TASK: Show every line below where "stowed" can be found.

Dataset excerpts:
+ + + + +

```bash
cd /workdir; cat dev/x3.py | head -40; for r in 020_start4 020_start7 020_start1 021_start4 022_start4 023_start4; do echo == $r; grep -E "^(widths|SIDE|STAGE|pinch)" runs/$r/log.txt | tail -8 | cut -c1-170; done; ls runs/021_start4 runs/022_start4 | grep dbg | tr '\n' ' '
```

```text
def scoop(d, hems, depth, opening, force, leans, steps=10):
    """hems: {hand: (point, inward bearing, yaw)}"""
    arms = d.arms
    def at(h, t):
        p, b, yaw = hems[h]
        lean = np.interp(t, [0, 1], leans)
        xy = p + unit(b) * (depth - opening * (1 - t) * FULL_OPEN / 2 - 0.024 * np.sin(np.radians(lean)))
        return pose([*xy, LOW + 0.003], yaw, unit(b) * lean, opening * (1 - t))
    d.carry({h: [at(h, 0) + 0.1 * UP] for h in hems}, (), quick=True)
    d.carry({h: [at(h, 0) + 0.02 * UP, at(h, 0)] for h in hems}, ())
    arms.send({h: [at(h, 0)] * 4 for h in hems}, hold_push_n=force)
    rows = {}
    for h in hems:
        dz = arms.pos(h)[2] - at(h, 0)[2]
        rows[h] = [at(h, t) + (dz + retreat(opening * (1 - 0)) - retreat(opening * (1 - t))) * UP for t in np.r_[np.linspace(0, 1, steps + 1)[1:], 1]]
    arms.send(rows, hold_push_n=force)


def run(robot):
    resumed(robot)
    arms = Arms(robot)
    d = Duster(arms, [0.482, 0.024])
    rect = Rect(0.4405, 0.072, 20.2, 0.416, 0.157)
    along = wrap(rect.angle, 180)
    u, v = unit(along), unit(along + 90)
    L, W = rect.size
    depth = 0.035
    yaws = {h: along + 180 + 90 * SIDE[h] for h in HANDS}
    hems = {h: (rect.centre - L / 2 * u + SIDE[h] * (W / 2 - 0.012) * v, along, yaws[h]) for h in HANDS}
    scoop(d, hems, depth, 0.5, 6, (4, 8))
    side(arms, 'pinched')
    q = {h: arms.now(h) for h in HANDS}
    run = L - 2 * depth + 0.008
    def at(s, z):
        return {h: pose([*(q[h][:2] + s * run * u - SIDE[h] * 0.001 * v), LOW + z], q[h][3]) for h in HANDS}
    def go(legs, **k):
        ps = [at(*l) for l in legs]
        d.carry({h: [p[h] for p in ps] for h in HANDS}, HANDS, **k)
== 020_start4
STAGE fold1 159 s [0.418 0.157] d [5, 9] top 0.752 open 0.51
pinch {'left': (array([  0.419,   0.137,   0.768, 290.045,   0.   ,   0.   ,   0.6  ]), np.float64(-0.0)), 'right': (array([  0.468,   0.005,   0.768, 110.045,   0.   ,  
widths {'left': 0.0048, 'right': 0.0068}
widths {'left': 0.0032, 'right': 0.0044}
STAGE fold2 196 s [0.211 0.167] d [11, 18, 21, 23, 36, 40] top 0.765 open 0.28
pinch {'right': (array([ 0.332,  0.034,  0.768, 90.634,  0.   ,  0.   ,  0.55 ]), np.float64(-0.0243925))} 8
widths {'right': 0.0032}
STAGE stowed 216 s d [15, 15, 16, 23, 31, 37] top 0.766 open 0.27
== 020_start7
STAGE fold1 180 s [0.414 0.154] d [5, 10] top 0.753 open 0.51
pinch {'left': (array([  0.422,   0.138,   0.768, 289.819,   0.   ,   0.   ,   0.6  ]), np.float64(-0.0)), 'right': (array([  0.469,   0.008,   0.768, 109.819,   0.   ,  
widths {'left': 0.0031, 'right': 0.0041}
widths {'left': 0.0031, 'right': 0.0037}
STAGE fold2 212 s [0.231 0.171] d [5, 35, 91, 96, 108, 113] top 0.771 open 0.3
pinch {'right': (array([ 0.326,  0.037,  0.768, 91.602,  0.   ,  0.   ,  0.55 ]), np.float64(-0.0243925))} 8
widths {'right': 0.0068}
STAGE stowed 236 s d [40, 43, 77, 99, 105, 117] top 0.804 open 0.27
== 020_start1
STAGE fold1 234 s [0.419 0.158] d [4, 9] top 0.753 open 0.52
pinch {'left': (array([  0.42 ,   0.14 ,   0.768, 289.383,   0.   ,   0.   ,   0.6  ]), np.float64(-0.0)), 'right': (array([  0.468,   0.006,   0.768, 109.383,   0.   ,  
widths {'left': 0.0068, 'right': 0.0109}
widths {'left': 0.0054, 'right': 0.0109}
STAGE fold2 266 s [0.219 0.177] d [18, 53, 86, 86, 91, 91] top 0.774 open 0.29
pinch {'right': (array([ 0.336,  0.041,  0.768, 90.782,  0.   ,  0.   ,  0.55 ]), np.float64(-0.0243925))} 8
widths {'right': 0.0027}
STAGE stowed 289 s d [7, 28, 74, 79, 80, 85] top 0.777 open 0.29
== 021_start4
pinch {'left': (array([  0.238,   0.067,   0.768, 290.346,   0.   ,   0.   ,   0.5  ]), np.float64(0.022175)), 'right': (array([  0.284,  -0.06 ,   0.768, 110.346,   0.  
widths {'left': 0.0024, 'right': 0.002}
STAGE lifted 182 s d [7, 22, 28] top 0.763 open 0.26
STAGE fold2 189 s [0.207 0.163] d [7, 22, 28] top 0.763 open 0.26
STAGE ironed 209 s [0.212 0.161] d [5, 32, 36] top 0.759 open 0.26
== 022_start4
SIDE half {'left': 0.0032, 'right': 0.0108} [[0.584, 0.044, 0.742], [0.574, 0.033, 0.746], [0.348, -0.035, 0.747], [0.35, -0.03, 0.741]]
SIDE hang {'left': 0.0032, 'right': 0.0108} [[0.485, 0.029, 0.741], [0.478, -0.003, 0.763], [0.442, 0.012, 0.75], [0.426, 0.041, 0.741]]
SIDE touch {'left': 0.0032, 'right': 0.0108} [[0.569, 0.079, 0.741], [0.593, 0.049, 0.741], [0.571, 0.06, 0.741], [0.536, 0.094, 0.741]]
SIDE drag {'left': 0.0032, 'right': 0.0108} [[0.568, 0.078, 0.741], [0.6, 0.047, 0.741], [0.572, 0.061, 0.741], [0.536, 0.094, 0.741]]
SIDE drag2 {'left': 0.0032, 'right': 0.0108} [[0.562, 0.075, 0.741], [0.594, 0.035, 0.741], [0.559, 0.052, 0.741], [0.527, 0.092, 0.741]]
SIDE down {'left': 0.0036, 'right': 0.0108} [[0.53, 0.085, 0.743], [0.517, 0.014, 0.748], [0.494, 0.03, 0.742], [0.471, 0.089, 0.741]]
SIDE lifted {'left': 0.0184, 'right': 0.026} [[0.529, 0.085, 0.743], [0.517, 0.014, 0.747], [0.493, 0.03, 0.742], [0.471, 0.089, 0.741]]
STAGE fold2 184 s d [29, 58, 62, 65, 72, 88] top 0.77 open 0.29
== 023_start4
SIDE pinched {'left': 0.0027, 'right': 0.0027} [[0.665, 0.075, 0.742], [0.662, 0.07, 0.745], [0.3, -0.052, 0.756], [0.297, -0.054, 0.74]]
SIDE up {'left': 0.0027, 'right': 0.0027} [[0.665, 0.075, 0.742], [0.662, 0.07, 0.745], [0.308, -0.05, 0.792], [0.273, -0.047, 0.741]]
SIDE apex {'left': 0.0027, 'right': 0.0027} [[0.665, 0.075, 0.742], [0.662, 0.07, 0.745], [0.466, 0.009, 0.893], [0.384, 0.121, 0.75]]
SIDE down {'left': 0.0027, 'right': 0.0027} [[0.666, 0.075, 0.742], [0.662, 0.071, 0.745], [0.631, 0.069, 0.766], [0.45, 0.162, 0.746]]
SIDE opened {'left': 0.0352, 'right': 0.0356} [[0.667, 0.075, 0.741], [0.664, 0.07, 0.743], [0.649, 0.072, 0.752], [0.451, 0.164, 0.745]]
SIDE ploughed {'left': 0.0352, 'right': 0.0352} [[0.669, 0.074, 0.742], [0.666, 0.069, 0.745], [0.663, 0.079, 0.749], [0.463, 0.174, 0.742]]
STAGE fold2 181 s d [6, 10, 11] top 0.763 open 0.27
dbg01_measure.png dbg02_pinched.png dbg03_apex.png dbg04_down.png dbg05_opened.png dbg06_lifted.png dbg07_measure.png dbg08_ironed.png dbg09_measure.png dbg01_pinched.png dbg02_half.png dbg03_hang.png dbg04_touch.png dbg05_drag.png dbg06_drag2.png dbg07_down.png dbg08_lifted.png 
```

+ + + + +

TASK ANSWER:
STAGE stowed 216 s d [15, 15, 16, 23, 31, 37] top 0.766 open 0.27
STAGE stowed 236 s d [40, 43, 77, 99, 105, 117] top 0.804 open 0.27
STAGE stowed 289 s d [7, 28, 74, 79, 80, 85] top 0.777 open 0.29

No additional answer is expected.